Treatment continues.
Questions about the future remain.
Yet the conversation in the room feels different from the uncertainty that surrounded the family months earlier.
The girl who once carried much of her experience in silence now speaks openly about her hopes.
She speaks about her friends.
She speaks about her education.
She speaks about getting stronger.
Most importantly, she speaks for herself.
Beside her, her mother listens.
The palliative care specialist listens.
The healthcare team listens.
And through a tool designed to make children's experiences visible, an important shift is taking place.
In hospitals across Uganda, children living with serious illness are increasingly being asked not only what hurts, but also what matters.
The answers are helping reshape pediatric palliative care one conversation at a time.
The wheelchair still stands beside the bed.
The road ahead remains uncertain.
There will be more hospital visits, more difficult days, and questions that cannot yet be answered.
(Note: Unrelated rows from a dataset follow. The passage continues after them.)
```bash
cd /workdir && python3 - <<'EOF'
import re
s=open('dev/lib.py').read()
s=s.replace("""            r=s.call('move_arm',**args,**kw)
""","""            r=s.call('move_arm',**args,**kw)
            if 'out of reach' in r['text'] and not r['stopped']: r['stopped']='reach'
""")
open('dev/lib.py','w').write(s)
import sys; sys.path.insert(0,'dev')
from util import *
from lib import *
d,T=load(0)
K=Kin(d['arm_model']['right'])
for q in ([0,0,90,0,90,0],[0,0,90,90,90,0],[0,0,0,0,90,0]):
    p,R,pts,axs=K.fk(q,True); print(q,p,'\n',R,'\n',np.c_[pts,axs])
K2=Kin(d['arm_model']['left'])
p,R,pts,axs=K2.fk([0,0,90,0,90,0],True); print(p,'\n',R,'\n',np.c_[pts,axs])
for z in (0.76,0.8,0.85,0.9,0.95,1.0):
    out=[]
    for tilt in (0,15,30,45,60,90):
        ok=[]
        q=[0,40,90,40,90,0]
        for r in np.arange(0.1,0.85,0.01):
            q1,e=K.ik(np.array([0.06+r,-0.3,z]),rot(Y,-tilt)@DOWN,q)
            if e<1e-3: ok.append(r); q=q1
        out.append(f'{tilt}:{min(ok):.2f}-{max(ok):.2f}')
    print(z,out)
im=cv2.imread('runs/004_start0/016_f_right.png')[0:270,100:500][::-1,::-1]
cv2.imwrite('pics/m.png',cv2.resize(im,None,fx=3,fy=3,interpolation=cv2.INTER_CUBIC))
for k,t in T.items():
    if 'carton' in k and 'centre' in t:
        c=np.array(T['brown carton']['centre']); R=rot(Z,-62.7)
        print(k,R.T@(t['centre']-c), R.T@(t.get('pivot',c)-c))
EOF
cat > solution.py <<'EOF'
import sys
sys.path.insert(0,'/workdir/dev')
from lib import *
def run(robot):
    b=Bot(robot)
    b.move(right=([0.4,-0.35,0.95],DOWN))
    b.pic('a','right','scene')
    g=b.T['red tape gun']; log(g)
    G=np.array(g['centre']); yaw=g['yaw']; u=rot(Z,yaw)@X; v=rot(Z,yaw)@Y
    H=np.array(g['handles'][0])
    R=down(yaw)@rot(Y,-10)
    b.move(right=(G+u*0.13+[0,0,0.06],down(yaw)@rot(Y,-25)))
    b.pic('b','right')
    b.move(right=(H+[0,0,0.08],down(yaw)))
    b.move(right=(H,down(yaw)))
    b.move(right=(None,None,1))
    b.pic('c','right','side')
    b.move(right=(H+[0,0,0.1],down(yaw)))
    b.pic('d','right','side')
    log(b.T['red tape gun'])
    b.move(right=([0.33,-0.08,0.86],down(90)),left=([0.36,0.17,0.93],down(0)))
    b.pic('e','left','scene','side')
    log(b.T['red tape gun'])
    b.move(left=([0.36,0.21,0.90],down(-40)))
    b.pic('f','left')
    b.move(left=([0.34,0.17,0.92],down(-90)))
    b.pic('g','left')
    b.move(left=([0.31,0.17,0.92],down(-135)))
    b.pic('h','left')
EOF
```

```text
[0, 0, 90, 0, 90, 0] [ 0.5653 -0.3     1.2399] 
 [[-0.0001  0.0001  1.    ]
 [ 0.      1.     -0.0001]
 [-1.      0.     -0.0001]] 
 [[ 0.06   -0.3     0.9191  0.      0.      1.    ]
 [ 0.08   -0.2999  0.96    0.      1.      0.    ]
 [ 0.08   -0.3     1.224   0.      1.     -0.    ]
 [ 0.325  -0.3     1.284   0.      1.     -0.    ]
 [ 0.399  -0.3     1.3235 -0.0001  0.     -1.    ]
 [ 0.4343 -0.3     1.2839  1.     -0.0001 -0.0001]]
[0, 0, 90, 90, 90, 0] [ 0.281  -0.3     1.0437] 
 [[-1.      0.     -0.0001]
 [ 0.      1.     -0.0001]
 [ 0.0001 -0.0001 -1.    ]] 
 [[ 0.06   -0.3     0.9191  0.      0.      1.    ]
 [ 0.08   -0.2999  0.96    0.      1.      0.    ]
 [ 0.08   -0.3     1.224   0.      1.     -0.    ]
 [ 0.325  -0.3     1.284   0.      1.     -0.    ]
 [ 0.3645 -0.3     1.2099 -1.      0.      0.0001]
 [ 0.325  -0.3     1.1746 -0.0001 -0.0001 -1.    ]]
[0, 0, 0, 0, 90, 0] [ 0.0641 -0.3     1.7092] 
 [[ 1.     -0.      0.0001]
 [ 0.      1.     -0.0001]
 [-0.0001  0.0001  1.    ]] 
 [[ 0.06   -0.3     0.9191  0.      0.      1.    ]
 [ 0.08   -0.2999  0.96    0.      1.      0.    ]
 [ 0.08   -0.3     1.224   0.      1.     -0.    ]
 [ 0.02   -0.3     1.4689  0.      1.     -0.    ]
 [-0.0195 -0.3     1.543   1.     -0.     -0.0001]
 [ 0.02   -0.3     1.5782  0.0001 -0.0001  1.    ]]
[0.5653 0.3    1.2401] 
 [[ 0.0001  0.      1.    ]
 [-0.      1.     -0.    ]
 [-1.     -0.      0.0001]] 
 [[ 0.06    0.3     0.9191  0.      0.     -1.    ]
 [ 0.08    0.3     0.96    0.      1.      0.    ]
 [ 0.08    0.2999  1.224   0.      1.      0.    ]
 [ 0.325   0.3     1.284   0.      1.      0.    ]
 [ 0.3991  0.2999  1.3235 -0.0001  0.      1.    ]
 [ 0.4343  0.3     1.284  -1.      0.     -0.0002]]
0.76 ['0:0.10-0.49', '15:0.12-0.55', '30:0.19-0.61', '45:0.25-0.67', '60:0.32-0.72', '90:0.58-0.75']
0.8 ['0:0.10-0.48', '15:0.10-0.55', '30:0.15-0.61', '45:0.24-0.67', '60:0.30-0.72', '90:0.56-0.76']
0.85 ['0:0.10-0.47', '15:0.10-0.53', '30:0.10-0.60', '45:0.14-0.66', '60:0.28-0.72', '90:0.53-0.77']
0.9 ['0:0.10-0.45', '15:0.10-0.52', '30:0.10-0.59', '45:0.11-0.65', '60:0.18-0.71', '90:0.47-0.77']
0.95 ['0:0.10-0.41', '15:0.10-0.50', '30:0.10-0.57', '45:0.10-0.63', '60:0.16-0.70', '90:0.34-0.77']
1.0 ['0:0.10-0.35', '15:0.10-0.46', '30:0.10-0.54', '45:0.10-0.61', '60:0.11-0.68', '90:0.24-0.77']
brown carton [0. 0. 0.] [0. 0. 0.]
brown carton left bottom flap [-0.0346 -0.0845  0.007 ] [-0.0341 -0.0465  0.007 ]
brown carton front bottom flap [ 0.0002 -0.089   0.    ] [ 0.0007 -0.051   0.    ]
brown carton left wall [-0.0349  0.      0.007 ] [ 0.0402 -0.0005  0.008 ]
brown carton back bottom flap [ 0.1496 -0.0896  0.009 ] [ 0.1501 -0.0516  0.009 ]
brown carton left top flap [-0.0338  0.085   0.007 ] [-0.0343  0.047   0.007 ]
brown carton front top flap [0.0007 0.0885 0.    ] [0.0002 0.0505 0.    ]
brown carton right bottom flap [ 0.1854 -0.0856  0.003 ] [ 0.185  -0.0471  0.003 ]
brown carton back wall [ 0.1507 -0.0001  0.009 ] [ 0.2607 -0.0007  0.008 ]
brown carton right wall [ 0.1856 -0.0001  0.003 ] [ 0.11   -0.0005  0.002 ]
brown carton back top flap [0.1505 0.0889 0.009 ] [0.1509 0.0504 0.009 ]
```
But something has changed.
The child who once carried her fears quietly now speaks about her hopes, her friendships, her education, and her future.
In a busy hospital ward, that may appear to be a small thing.
Yet for children living with serious illness, being heard can change everything.
Across Uganda, healthcare workers are learning that some of the most important aspects of suffering cannot be seen on scans, measured through tests, or captured in medical records.
They must be spoken.
And someone must be willing to listen.